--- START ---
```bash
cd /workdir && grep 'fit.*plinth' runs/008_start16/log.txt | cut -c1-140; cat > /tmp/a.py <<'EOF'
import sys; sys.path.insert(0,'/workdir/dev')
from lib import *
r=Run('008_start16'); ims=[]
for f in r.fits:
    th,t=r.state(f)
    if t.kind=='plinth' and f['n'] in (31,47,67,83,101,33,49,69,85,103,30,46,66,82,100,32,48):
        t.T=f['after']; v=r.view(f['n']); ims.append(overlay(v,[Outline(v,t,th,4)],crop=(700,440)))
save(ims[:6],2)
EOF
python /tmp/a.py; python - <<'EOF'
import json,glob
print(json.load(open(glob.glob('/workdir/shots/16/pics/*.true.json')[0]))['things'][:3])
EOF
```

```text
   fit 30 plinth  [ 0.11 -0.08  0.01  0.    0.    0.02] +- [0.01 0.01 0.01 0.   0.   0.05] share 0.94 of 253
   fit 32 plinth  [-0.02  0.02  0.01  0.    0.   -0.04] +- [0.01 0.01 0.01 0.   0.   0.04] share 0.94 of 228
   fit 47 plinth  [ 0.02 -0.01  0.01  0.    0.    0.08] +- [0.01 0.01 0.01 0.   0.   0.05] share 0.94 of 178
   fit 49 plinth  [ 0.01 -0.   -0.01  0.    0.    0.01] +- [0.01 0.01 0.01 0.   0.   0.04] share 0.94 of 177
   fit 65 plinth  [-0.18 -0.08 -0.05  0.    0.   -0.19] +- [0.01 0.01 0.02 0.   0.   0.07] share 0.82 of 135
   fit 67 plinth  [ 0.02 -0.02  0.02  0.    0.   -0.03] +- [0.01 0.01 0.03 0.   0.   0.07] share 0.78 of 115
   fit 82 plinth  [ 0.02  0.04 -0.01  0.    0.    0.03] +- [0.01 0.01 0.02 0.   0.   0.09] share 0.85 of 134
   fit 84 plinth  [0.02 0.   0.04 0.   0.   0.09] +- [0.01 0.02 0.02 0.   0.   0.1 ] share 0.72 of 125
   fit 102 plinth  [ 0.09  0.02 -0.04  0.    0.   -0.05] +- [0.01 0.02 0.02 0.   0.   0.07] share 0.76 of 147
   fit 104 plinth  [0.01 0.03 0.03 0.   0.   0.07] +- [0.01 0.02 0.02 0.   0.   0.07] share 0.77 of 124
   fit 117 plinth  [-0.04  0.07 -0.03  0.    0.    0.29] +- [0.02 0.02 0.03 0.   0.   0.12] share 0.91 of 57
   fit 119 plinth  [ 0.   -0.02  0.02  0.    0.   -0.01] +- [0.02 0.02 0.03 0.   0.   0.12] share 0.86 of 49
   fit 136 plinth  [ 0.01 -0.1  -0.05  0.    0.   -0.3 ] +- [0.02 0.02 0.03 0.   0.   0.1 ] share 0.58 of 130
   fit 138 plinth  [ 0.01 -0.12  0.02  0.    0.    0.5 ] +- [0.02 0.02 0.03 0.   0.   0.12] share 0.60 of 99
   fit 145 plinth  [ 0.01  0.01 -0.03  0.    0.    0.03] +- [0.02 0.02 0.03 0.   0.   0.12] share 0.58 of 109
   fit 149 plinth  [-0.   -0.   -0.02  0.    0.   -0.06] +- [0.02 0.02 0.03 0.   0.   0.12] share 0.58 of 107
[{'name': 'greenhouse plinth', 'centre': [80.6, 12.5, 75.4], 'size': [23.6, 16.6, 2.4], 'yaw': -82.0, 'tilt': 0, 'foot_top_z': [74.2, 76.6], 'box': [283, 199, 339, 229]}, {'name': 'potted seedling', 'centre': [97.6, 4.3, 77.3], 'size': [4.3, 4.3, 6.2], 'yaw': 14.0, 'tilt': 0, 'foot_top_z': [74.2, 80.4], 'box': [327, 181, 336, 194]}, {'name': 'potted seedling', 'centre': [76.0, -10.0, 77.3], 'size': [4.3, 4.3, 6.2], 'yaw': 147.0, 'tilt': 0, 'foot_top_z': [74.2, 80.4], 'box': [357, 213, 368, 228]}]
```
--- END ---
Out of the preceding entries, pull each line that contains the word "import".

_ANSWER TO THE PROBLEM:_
import sys; sys.path.insert(0,'/workdir/dev')
from lib import *
import json,glob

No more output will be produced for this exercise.